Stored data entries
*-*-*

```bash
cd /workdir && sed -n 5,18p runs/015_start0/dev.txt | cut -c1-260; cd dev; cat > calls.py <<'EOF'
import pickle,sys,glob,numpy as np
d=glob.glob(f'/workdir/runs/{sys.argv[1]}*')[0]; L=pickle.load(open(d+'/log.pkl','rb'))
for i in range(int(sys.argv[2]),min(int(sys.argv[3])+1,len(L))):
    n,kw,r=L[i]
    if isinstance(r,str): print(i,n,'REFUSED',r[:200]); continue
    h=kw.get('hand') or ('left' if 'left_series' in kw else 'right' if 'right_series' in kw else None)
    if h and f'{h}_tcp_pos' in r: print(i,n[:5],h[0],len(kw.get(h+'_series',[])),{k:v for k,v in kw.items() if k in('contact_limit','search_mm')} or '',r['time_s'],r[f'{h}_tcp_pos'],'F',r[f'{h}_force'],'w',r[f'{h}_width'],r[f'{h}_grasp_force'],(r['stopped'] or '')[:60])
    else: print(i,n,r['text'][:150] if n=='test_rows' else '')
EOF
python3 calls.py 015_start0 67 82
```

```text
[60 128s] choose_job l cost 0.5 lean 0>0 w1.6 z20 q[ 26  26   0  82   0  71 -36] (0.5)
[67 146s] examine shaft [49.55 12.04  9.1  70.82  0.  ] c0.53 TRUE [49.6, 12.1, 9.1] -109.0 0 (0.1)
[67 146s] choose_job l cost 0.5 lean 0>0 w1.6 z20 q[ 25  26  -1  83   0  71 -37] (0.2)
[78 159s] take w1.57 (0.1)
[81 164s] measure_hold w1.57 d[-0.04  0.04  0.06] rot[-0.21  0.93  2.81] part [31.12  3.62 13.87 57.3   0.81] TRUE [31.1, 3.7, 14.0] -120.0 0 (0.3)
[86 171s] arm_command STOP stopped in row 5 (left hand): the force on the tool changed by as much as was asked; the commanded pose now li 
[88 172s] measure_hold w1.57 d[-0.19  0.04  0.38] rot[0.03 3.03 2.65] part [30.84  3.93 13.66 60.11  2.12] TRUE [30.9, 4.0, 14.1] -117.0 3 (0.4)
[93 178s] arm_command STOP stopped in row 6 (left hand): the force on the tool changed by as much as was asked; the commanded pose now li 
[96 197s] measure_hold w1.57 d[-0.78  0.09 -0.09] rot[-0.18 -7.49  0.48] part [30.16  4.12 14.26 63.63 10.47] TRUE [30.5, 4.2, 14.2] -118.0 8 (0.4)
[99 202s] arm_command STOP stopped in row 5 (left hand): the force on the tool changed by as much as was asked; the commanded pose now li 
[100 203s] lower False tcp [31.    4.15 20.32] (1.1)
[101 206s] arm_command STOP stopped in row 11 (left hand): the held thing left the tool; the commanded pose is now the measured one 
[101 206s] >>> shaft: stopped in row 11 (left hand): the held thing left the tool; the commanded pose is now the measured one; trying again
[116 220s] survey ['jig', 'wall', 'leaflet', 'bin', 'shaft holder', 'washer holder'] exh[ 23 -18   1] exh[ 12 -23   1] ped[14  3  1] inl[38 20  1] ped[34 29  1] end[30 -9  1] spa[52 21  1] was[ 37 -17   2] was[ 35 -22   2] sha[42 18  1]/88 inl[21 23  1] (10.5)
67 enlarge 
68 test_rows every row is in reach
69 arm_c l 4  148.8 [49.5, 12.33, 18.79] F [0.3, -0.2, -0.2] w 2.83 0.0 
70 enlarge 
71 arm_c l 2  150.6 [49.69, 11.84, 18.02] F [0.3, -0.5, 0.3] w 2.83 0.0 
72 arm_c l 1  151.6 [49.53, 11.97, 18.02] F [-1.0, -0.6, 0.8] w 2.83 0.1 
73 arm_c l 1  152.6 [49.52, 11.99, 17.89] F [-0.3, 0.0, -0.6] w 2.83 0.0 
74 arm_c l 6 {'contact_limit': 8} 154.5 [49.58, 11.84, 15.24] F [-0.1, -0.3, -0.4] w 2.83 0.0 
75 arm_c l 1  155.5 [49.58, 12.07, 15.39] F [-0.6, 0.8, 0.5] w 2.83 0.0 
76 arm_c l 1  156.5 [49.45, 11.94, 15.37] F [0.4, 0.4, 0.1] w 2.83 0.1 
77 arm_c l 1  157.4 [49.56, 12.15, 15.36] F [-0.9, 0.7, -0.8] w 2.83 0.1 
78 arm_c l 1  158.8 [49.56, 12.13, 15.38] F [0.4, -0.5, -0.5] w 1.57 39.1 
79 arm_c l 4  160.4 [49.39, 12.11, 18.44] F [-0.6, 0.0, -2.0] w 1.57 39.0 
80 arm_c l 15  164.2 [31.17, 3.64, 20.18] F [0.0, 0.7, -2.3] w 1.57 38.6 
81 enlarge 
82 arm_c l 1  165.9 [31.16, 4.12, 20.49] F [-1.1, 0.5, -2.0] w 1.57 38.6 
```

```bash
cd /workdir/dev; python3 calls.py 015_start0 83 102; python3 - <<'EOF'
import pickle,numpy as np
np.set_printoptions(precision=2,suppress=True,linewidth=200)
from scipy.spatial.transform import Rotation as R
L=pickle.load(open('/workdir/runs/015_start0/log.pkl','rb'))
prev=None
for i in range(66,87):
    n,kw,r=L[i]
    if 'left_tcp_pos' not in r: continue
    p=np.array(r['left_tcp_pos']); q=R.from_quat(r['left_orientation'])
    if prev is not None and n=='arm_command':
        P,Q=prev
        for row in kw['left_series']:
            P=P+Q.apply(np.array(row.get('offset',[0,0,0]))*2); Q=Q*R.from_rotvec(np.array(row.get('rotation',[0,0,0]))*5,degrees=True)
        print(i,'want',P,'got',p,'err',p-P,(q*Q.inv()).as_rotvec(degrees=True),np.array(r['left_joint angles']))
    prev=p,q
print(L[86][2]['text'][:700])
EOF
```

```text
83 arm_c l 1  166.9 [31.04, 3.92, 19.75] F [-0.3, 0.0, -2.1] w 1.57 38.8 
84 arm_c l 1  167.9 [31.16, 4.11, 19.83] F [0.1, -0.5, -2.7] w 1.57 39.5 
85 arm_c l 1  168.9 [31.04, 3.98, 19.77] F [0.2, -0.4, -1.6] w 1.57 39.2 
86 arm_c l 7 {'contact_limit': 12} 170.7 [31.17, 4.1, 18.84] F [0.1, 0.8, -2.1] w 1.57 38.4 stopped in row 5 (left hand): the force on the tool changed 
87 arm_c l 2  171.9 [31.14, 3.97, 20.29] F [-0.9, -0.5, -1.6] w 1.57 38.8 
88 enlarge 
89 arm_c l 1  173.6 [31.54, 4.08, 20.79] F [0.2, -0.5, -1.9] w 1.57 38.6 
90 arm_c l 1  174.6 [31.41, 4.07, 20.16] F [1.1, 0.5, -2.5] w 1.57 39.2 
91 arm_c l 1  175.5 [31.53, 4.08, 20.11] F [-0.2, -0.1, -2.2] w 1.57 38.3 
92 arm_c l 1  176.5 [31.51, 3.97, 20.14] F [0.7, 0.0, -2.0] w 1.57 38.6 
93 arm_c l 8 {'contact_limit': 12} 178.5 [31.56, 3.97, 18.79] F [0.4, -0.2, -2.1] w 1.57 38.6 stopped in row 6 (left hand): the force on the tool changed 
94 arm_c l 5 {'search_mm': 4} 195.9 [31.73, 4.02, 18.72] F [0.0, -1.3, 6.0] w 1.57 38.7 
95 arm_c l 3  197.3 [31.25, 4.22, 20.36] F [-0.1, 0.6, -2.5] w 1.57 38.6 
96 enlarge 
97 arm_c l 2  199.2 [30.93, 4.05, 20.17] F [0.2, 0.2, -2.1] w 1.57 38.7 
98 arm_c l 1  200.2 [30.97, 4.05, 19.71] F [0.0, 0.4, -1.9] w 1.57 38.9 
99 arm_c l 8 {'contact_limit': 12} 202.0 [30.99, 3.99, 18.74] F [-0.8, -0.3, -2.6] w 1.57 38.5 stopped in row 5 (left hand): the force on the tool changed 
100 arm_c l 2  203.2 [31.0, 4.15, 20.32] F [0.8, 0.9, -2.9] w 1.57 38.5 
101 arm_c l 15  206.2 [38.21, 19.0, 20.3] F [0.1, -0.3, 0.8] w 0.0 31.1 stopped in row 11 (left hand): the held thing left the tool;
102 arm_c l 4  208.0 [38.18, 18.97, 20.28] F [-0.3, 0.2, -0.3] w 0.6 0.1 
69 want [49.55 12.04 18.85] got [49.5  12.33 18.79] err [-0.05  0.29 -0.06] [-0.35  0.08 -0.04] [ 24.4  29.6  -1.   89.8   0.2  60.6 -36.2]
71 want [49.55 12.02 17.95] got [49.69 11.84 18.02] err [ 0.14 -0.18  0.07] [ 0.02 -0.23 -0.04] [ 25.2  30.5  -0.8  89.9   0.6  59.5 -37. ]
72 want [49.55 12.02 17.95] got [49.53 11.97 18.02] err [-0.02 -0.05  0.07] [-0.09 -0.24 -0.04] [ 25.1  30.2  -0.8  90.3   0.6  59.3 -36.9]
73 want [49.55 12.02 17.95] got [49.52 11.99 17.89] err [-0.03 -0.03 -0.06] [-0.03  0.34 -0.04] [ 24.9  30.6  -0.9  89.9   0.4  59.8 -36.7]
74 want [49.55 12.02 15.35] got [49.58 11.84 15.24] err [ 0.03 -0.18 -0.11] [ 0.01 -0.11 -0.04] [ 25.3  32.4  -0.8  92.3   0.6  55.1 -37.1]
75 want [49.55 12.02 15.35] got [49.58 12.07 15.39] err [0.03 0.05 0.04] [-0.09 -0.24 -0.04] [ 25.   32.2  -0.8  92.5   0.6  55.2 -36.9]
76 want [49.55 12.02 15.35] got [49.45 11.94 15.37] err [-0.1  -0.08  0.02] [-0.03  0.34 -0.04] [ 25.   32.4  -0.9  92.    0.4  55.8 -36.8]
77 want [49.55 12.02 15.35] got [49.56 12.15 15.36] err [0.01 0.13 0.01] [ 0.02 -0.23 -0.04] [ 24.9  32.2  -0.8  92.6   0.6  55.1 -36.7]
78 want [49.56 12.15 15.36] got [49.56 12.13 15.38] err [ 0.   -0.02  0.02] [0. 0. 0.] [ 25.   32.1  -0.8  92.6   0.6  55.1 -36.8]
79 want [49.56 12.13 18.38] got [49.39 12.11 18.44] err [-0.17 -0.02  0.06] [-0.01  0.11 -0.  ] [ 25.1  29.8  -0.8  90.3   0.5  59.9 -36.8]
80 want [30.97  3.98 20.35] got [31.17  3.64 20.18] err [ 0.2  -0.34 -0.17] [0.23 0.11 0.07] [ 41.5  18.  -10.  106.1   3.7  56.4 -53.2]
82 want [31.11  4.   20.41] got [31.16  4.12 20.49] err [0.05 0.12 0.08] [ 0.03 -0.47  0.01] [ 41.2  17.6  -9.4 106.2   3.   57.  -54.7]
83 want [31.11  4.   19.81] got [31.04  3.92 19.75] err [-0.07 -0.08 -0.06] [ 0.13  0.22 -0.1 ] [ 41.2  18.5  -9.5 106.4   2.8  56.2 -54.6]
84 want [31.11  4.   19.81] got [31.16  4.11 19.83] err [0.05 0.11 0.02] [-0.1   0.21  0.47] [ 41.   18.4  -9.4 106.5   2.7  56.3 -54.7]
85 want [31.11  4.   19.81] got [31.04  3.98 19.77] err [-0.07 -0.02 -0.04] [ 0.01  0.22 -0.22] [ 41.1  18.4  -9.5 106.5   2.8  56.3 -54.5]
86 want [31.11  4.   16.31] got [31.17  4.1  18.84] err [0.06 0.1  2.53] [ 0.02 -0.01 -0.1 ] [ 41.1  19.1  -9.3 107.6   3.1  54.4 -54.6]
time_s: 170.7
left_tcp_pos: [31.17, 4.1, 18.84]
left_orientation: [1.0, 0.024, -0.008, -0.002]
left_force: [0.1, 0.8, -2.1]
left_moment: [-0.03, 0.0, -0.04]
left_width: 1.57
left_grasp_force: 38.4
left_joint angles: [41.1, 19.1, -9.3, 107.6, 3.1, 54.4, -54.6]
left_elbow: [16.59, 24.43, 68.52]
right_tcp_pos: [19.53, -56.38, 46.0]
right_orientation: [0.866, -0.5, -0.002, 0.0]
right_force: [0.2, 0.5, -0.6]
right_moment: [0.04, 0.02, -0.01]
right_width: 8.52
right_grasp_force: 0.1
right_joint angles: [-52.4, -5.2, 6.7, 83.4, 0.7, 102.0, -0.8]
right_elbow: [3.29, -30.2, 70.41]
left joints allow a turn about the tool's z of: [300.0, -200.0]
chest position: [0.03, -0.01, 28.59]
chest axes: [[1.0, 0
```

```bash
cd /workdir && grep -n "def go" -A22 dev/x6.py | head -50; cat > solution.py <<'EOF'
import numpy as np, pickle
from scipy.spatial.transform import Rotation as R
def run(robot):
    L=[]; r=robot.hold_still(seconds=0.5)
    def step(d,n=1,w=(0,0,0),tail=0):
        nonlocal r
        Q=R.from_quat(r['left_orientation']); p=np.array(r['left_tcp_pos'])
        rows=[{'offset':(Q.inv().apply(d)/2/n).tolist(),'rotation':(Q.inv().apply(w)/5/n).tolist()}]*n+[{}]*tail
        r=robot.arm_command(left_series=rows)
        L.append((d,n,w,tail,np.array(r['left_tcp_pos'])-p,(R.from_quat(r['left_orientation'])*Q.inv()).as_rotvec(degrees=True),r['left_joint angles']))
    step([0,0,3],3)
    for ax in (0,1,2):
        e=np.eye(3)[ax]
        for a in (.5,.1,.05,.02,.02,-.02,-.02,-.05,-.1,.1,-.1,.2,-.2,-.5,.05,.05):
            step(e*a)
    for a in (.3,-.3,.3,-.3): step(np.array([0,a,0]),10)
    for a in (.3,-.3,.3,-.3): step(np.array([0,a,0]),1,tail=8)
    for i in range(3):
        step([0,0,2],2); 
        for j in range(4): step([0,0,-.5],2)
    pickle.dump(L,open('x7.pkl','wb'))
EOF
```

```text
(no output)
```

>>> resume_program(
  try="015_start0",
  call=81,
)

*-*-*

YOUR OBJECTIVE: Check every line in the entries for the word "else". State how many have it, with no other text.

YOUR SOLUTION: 2